Objective: To compare strategies with and without first‐day of life pulse oximetry screening to detect critical congenital heart defects (CCHDs). Study design: Population based study including all live born infants in Norway in 2005 and 2006 (n = 116 057). Postductal (foot) arterial oxygen saturation (SpO 2 ) was measured in apparently healthy newborns after transferral to the nursery, with SpO 2 < 95% as cut‐off point. Out of 57 959 live births in the hospitals performing pulse oximetry screening, 50 008 (86%) were screened. Results: A total of 136 CCHDs (1.2 per 1000) were diagnosed, 38 (28%) of these prenatally.

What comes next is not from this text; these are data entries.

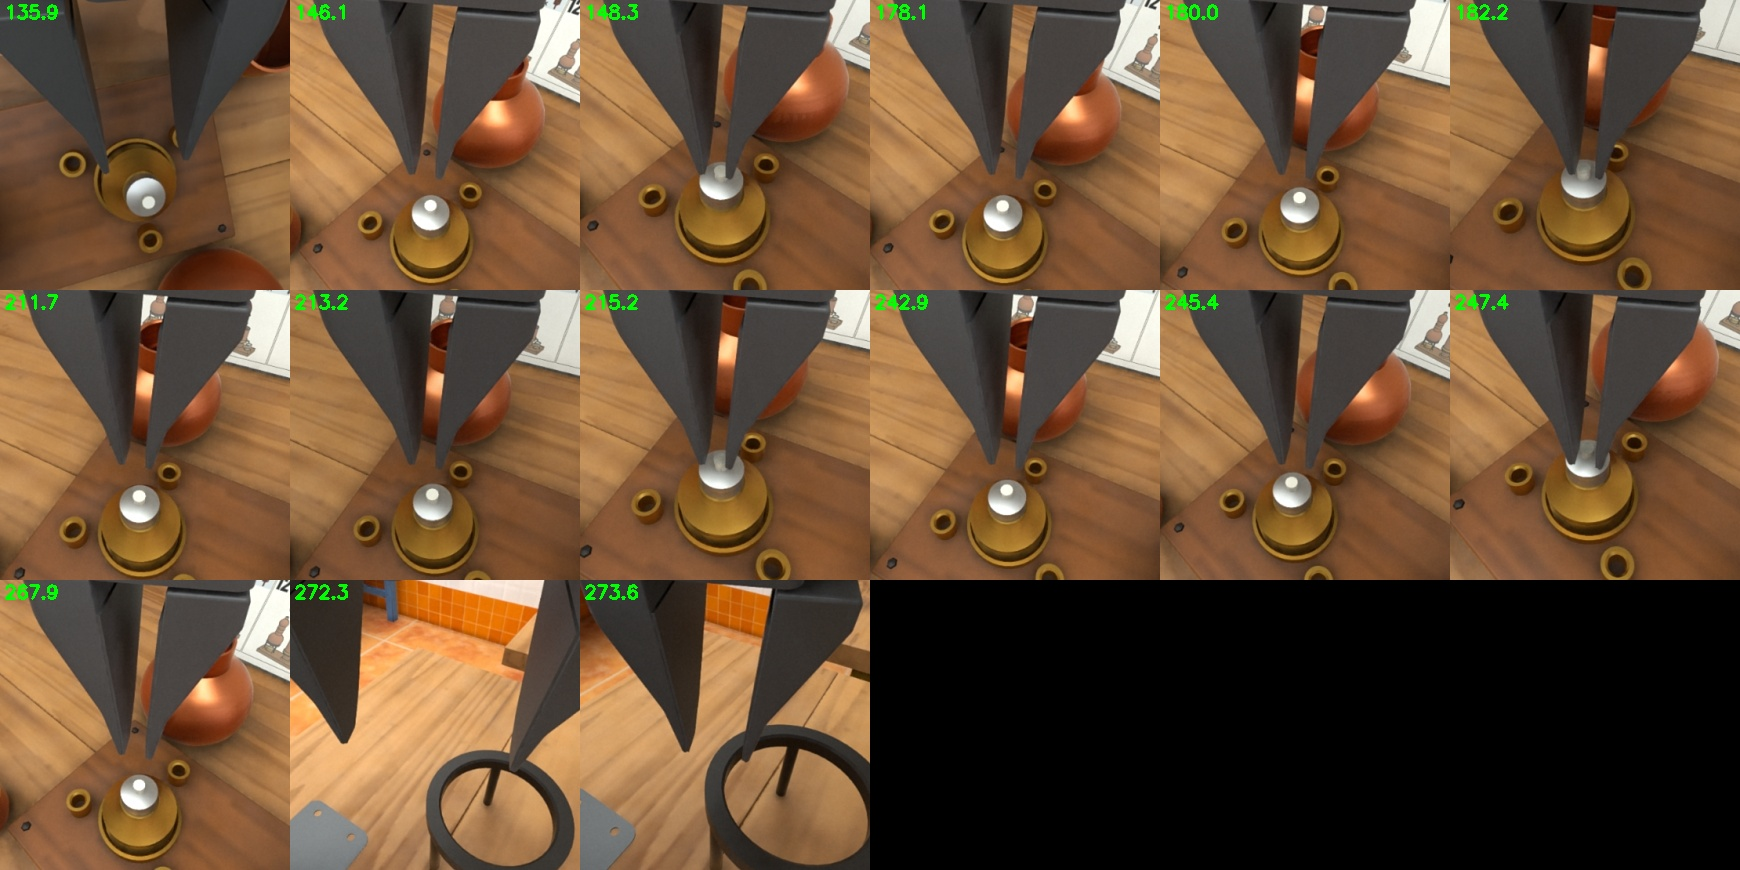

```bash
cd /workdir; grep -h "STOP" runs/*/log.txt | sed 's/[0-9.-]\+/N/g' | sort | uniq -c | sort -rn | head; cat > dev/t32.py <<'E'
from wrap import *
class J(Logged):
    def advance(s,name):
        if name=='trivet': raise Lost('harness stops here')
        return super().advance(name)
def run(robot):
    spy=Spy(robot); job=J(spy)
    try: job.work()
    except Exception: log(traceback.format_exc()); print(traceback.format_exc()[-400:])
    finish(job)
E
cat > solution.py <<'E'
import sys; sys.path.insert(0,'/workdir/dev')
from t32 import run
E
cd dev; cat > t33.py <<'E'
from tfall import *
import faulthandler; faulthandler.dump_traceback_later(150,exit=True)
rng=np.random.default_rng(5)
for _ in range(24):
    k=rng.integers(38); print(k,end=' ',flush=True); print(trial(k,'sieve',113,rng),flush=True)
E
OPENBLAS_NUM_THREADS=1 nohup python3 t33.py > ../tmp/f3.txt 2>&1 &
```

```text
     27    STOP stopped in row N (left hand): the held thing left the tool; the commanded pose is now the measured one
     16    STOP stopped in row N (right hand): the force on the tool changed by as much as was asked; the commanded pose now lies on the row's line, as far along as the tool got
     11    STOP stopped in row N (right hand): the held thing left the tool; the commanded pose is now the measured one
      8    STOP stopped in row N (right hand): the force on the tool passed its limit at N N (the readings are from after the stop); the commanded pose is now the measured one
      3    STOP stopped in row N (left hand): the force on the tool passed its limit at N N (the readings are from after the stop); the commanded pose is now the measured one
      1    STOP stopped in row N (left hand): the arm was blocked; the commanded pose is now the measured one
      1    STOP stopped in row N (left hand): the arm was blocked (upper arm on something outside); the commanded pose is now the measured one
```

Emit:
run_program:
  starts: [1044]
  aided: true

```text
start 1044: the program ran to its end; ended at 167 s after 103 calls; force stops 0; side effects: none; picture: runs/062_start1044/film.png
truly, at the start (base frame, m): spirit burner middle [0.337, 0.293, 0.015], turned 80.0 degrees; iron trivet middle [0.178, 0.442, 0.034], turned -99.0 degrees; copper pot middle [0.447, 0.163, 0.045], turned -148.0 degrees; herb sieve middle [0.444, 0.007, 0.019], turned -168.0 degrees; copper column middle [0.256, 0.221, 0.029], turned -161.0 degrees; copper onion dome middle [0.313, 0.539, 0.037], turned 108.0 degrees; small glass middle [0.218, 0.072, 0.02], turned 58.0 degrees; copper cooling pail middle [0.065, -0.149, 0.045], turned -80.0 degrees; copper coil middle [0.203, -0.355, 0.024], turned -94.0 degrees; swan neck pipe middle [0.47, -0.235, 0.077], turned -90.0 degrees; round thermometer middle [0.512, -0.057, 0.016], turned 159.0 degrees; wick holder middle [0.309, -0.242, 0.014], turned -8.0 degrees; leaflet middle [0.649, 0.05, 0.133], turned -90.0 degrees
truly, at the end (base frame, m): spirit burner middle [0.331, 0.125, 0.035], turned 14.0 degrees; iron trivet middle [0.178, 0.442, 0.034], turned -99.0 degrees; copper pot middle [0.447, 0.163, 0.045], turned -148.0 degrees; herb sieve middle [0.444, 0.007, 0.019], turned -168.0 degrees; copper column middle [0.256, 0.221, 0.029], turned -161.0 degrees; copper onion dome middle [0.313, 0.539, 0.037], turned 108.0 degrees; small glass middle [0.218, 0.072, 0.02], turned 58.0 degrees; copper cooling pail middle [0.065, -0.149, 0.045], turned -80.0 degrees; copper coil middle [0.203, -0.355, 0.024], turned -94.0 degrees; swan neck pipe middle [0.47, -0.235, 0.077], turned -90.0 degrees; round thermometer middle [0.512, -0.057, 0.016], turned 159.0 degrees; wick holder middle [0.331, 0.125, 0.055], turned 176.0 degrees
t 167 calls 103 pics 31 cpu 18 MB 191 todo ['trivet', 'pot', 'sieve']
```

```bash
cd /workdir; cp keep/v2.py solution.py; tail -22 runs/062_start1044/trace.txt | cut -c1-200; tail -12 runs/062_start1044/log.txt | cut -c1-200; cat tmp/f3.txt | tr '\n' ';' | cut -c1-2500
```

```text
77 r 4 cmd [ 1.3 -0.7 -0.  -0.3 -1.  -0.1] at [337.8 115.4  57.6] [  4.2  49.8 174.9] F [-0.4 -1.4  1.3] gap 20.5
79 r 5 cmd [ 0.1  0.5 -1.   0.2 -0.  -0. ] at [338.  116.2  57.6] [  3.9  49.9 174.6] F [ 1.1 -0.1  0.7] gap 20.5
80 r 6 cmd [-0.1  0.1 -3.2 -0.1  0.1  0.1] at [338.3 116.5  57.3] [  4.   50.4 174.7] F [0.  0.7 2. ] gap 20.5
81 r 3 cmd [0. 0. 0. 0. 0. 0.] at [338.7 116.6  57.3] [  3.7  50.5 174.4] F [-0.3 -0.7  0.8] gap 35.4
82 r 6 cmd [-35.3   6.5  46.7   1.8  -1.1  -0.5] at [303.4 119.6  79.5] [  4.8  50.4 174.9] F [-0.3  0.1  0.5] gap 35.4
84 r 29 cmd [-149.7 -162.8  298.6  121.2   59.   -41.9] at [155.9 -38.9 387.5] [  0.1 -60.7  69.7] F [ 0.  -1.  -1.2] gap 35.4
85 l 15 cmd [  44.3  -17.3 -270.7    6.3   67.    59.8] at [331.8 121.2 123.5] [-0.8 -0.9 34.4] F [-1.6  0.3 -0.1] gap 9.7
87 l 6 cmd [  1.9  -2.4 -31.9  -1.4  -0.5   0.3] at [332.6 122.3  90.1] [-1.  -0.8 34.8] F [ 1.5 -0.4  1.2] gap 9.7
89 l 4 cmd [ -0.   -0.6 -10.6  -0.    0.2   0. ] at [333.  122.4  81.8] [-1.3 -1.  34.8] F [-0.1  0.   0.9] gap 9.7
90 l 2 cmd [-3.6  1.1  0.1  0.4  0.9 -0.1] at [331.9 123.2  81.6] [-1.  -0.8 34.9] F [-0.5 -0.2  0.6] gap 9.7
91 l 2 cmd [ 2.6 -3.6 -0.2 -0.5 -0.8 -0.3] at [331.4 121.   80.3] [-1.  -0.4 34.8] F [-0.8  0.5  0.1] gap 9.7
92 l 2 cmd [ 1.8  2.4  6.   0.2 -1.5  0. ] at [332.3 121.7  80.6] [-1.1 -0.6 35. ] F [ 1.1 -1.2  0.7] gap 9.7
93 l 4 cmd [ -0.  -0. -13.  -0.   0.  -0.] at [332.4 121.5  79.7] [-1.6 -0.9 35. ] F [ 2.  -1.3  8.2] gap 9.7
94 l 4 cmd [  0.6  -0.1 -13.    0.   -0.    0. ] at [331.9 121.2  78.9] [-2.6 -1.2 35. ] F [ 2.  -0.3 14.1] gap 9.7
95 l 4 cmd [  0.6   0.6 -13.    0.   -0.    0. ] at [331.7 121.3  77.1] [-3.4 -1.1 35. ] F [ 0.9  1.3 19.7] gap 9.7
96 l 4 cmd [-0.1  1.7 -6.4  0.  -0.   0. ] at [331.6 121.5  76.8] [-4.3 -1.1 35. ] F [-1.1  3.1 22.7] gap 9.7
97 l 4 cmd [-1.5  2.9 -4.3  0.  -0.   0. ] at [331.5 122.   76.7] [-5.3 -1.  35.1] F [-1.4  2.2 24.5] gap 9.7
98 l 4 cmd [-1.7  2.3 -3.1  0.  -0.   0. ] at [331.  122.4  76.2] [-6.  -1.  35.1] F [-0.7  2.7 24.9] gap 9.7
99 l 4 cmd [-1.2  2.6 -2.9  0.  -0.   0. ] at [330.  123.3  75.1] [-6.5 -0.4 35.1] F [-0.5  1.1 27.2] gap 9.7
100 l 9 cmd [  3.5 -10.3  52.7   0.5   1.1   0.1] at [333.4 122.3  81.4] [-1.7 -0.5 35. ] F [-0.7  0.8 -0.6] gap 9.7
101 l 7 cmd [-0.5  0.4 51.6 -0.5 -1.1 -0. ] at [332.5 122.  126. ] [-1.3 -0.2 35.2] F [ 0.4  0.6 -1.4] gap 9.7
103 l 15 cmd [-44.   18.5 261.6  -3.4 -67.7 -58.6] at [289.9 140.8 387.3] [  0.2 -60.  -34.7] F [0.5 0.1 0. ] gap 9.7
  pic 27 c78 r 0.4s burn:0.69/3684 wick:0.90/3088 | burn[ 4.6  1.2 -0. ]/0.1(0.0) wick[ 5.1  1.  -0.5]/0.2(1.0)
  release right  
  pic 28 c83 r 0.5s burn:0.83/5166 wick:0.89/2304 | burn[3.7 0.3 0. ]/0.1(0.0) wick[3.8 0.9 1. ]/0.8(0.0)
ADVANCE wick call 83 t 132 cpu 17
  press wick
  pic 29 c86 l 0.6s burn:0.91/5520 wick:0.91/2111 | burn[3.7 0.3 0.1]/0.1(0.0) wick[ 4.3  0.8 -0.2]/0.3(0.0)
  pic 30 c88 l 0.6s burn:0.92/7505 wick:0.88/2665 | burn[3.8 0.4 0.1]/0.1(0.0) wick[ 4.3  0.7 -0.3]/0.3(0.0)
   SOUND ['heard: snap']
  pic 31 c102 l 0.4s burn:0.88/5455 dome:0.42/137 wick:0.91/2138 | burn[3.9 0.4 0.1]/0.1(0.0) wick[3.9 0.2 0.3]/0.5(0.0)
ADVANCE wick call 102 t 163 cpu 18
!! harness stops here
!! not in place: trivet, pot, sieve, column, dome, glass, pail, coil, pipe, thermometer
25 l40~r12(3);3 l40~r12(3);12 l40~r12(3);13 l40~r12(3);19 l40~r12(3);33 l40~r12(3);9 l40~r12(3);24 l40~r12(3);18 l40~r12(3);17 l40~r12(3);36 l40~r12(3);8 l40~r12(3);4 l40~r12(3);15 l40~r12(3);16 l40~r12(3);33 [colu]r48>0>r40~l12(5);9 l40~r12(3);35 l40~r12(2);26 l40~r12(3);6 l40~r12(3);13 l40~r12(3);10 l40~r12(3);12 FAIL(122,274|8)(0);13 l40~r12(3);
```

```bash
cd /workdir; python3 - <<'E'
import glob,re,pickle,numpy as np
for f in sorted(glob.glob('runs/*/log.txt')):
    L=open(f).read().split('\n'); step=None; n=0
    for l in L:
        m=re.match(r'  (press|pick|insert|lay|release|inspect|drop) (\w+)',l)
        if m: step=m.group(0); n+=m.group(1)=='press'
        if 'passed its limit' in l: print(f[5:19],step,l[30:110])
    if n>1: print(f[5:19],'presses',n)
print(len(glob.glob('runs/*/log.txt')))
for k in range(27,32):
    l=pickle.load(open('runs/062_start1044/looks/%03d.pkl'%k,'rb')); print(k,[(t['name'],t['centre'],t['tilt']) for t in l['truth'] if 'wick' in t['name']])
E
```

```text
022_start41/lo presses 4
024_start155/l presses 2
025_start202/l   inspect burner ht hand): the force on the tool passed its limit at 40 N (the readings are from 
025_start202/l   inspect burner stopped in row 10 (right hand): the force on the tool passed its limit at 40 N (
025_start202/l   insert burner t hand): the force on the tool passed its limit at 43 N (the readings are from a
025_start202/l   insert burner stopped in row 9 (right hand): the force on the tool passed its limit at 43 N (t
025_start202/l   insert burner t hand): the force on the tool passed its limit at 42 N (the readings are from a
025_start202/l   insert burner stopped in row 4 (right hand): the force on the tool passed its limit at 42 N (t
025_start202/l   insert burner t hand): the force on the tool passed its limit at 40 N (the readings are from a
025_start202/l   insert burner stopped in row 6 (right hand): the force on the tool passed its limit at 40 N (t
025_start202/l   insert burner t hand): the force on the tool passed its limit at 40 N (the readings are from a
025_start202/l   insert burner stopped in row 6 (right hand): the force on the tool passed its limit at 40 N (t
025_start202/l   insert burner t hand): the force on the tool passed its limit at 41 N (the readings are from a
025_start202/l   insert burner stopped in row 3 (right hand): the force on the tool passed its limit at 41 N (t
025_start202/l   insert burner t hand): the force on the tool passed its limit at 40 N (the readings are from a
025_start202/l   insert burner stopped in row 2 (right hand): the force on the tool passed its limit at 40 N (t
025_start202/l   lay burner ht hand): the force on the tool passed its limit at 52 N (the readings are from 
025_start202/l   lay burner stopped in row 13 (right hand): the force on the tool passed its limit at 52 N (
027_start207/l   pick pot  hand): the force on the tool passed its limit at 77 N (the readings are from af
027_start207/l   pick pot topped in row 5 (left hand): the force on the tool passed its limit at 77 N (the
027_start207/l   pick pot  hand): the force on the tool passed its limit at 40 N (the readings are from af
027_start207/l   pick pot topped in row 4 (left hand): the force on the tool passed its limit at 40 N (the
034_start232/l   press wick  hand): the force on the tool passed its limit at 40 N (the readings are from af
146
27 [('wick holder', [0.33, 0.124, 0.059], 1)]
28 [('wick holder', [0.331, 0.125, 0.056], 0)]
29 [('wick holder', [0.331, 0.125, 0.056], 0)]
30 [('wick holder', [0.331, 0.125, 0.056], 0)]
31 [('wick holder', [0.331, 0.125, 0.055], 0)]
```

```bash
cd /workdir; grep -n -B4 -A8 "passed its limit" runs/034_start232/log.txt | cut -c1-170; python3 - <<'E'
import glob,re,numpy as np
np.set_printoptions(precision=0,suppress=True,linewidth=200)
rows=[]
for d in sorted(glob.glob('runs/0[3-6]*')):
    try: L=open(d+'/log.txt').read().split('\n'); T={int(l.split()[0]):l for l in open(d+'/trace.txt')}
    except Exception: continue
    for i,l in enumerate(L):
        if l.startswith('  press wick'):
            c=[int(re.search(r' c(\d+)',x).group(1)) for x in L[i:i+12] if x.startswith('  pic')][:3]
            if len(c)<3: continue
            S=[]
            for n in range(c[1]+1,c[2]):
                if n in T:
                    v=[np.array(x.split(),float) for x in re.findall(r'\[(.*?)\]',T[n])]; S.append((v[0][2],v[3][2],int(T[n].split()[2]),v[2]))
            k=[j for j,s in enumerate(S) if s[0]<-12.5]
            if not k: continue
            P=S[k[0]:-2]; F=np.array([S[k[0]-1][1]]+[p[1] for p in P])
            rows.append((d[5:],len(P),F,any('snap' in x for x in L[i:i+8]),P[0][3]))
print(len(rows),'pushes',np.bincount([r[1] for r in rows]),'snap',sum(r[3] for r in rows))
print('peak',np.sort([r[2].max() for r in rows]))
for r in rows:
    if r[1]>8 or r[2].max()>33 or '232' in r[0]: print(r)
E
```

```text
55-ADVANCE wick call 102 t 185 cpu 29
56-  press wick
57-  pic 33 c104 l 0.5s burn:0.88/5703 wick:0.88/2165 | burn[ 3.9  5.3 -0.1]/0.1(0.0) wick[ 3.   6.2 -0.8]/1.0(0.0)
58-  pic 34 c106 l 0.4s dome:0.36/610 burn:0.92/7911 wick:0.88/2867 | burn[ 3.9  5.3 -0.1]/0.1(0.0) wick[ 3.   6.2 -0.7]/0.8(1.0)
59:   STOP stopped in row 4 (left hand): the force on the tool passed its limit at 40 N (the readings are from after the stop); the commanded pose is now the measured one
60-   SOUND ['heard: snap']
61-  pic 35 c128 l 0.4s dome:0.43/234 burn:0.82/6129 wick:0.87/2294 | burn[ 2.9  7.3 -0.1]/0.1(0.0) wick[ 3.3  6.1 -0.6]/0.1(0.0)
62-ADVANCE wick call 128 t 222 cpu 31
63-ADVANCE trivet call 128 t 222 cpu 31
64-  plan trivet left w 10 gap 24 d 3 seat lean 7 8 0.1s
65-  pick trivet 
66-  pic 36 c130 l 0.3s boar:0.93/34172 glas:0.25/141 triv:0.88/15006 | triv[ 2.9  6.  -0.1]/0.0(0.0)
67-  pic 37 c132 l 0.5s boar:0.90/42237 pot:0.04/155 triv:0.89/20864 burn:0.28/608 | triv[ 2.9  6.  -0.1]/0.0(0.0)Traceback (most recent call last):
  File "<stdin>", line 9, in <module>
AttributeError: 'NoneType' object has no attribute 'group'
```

Of the CCHDs detected after birth, 44/50 (88%) were detected before discharge in the population offered pulse oximetry screening (25 by pulse oximetry), compared to 37/48 (77%) in the non‐screened population (p = 0.15). Median times for diagnosing CCHDs in‐hospital before discharge were 6 and 16 h after birth respectively (p < 0.0001). In the screened population 6/50 (12%) CCHDs were missed and recognized after discharge because of symptoms. Two of the six missed cases failed the pulse oximetry screening, but were overlooked (echocardiography not performed before discharge). If these cases had been recognized, 4/50 (8%) would have been missed compared to 11/48 (23%) in the non‐screened population (p = 0.05). Of the cases missed, 14/17 (82%) had left‐sided obstructive lesions. Conclusion: First‐day of life pulse oximetry screening provides early in‐hospital detection of CCHDs and may reduce the number missed and diagnosed after discharge.